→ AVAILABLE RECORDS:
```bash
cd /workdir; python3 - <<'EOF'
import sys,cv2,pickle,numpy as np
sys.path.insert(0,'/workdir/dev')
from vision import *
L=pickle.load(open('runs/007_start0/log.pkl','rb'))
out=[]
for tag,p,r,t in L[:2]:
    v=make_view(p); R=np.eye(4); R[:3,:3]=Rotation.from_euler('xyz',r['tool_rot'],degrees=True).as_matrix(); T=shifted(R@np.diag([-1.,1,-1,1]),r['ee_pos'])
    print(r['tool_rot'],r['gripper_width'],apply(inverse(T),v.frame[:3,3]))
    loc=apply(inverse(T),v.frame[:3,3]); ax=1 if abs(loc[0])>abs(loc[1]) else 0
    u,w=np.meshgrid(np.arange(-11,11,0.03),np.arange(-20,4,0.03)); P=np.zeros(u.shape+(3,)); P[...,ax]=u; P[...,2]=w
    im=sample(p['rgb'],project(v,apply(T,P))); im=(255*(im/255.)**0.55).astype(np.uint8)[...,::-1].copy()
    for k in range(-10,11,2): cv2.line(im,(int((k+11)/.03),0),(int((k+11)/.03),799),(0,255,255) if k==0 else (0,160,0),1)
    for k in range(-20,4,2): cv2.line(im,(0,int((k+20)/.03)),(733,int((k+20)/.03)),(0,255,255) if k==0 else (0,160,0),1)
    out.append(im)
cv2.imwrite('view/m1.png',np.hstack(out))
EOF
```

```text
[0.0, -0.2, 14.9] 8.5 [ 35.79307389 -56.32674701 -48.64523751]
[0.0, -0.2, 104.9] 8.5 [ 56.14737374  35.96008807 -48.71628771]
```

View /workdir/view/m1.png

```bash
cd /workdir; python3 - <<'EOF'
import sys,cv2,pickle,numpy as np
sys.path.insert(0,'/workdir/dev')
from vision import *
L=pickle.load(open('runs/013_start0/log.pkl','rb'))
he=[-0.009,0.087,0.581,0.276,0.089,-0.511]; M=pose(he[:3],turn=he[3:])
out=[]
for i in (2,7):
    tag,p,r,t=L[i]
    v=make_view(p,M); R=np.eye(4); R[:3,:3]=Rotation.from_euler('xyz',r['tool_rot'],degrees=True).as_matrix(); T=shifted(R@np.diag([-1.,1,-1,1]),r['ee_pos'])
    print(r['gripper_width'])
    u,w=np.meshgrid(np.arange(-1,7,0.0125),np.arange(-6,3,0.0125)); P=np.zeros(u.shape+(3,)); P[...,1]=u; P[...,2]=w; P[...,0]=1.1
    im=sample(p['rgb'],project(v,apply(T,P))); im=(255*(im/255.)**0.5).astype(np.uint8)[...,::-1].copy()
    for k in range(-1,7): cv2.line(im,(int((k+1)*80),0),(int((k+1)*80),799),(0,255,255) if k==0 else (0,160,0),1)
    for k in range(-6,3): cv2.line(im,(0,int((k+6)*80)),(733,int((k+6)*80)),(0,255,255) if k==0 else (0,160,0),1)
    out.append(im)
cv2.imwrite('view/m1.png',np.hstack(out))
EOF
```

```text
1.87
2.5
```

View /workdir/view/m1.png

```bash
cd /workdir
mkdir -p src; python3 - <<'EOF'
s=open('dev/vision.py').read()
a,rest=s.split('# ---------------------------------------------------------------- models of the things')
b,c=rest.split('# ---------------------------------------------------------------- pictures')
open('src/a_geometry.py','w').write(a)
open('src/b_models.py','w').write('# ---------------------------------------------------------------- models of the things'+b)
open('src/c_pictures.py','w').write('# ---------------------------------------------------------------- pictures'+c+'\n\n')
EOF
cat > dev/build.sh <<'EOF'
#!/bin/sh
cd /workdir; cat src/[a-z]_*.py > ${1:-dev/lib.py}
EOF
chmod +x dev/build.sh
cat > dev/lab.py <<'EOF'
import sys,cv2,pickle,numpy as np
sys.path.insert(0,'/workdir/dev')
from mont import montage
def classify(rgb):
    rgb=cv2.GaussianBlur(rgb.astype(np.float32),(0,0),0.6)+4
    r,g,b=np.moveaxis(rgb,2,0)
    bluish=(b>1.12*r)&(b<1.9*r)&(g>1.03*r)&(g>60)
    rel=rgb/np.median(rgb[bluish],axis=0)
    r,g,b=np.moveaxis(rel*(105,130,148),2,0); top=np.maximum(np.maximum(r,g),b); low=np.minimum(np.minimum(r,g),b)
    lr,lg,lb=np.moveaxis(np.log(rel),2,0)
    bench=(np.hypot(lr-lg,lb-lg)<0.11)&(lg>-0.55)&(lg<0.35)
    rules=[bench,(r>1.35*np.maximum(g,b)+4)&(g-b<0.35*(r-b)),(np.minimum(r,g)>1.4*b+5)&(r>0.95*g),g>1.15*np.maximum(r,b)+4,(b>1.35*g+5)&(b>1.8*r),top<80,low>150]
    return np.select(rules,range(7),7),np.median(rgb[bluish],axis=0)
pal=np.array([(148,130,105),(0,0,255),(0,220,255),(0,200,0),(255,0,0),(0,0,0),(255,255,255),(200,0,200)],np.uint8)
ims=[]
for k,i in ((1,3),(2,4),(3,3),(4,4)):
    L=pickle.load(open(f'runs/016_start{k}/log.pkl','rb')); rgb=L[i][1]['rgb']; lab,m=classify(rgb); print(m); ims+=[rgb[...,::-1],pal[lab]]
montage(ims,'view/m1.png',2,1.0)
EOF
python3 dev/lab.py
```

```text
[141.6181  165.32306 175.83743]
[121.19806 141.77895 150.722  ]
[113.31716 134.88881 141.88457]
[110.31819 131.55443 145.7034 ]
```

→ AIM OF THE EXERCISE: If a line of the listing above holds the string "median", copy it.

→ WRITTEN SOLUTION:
    rel=rgb/np.median(rgb[bluish],axis=0)
    return np.select(rules,range(7),7),np.median(rgb[bluish],axis=0)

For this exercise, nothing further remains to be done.